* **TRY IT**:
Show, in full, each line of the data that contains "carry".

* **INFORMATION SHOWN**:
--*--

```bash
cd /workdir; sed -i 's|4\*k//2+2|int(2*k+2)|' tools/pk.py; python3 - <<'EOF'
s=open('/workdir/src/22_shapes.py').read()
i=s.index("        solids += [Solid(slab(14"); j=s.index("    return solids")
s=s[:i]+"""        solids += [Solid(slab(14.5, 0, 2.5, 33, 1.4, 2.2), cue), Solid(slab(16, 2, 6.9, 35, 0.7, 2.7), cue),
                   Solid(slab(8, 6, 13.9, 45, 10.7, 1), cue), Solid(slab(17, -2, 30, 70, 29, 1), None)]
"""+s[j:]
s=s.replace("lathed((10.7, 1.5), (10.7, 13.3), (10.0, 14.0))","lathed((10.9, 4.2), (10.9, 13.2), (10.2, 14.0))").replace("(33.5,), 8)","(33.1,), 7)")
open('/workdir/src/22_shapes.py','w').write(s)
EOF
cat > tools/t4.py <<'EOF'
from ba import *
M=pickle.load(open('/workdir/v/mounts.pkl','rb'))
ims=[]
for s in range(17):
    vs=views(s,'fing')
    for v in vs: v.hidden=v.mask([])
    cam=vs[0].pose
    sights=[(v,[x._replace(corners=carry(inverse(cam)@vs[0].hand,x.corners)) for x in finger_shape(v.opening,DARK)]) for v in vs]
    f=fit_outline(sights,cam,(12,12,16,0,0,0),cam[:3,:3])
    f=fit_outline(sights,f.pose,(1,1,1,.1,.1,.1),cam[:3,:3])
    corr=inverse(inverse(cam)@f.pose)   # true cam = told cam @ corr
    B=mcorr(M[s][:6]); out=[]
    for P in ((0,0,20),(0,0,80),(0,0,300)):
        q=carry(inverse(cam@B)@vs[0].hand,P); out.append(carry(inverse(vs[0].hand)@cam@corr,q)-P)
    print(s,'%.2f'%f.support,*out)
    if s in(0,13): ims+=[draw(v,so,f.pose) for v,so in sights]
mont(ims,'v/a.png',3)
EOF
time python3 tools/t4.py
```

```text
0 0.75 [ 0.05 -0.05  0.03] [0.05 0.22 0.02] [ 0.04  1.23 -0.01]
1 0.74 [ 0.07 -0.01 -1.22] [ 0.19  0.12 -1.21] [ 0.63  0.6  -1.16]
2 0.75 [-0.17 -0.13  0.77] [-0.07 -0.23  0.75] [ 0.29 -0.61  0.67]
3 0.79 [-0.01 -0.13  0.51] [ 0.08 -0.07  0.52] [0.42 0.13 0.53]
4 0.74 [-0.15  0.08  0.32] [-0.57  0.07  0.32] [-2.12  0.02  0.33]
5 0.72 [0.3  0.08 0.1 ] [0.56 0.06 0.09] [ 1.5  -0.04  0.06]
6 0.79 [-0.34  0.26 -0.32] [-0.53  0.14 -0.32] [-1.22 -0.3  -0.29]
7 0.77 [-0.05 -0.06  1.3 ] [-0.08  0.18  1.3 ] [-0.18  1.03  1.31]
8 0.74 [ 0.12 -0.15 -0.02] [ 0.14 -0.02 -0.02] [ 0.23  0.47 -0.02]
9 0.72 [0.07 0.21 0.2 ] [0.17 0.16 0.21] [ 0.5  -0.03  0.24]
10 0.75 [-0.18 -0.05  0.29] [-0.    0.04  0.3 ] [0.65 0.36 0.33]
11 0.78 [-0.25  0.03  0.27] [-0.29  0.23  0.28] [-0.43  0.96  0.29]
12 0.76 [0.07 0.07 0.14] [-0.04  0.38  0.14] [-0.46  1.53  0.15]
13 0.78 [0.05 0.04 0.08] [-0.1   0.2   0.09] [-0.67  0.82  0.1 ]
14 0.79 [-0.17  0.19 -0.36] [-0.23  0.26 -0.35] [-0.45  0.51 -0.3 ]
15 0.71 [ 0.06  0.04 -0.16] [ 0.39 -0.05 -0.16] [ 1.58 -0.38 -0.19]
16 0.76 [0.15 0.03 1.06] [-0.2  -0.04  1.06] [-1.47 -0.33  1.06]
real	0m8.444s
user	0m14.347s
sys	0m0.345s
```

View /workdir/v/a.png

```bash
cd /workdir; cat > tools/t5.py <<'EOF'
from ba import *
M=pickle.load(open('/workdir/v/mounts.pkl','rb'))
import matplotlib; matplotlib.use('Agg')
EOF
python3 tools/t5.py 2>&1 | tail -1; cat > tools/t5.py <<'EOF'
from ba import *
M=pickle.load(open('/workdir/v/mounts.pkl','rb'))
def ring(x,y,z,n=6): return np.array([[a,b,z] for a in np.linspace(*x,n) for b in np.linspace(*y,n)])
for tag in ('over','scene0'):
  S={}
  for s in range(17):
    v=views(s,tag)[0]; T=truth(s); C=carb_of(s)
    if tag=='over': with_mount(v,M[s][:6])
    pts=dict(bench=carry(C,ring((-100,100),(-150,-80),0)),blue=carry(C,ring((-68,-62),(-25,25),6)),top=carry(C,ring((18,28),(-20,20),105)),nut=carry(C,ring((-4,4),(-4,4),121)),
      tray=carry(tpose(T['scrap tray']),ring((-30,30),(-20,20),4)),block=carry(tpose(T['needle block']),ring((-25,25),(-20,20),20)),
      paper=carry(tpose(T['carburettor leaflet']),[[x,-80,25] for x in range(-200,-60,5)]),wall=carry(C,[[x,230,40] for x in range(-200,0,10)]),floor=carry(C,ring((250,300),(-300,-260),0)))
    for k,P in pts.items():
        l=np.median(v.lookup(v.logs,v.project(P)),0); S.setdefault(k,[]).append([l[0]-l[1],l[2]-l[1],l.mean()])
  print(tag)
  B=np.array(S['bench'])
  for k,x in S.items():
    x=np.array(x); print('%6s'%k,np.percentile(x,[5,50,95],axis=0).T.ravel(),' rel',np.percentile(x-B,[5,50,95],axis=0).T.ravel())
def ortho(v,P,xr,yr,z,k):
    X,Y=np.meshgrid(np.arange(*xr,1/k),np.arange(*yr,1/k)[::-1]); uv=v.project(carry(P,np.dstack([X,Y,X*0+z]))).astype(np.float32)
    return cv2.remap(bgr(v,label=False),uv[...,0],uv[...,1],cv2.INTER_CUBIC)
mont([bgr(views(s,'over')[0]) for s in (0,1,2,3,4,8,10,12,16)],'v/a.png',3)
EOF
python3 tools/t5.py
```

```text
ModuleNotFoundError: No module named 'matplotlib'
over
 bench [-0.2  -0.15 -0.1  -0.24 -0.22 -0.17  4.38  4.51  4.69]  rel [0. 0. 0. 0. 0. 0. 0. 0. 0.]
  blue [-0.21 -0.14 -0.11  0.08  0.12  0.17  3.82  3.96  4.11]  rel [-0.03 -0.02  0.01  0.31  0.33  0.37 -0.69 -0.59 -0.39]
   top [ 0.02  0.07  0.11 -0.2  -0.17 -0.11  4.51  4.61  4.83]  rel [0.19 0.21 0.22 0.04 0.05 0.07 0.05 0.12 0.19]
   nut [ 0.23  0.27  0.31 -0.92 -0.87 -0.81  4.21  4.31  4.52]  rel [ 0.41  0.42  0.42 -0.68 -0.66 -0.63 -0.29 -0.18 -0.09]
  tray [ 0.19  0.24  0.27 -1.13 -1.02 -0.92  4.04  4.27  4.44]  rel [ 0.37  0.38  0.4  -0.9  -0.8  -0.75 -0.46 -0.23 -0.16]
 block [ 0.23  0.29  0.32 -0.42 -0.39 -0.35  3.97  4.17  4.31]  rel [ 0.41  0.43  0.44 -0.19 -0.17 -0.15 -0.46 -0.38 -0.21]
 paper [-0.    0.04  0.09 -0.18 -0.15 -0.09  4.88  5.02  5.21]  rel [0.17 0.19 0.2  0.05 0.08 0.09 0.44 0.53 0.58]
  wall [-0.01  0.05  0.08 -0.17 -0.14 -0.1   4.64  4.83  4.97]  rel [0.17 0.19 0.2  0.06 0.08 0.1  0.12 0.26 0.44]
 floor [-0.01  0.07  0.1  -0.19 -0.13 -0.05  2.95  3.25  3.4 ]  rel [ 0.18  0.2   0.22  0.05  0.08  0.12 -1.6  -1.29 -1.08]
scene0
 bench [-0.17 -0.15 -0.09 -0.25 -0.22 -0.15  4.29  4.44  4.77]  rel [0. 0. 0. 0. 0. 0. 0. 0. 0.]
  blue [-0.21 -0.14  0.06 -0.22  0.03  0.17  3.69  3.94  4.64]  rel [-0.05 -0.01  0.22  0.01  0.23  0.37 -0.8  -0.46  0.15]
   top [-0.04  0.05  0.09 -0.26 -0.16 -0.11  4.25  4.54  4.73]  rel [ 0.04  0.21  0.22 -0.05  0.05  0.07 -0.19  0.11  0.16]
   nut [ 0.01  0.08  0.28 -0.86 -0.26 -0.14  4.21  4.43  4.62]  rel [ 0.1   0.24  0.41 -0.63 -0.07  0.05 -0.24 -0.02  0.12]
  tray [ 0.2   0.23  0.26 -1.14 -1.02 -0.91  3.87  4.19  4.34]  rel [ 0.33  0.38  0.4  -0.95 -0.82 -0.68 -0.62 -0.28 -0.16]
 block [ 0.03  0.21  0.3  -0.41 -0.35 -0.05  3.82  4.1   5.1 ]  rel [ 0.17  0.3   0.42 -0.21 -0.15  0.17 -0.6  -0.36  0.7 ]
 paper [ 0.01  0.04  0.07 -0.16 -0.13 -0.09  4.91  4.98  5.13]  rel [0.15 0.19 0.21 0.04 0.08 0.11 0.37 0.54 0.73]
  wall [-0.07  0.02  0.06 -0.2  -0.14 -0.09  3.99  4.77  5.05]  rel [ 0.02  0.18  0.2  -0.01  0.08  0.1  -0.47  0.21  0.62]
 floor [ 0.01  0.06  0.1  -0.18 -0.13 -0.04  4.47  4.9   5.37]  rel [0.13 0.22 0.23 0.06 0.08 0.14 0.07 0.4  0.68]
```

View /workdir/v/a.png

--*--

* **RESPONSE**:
    sights=[(v,[x._replace(corners=carry(inverse(cam)@vs[0].hand,x.corners)) for x in finger_shape(v.opening,DARK)]) for v in vs]
        q=carry(inverse(cam@B)@vs[0].hand,P); out.append(carry(inverse(vs[0].hand)@cam@corr,q)-P)
    pts=dict(bench=carry(C,ring((-100,100),(-150,-80),0)),blue=carry(C,ring((-68,-62),(-25,25),6)),top=carry(C,ring((18,28),(-20,20),105)),nut=carry(C,ring((-4,4),(-4,4),121)),
      tray=carry(tpose(T['scrap tray']),ring((-30,30),(-20,20),4)),block=carry(tpose(T['needle block']),ring((-25,25),(-20,20),20)),
      paper=carry(tpose(T['carburettor leaflet']),[[x,-80,25] for x in range(-200,-60,5)]),wall=carry(C,[[x,230,40] for x in range(-200,0,10)]),floor=carry(C,ring((250,300),(-300,-260),0)))
    X,Y=np.meshgrid(np.arange(*xr,1/k),np.arange(*yr,1/k)[::-1]); uv=v.project(carry(P,np.dstack([X,Y,X*0+z]))).astype(np.float32)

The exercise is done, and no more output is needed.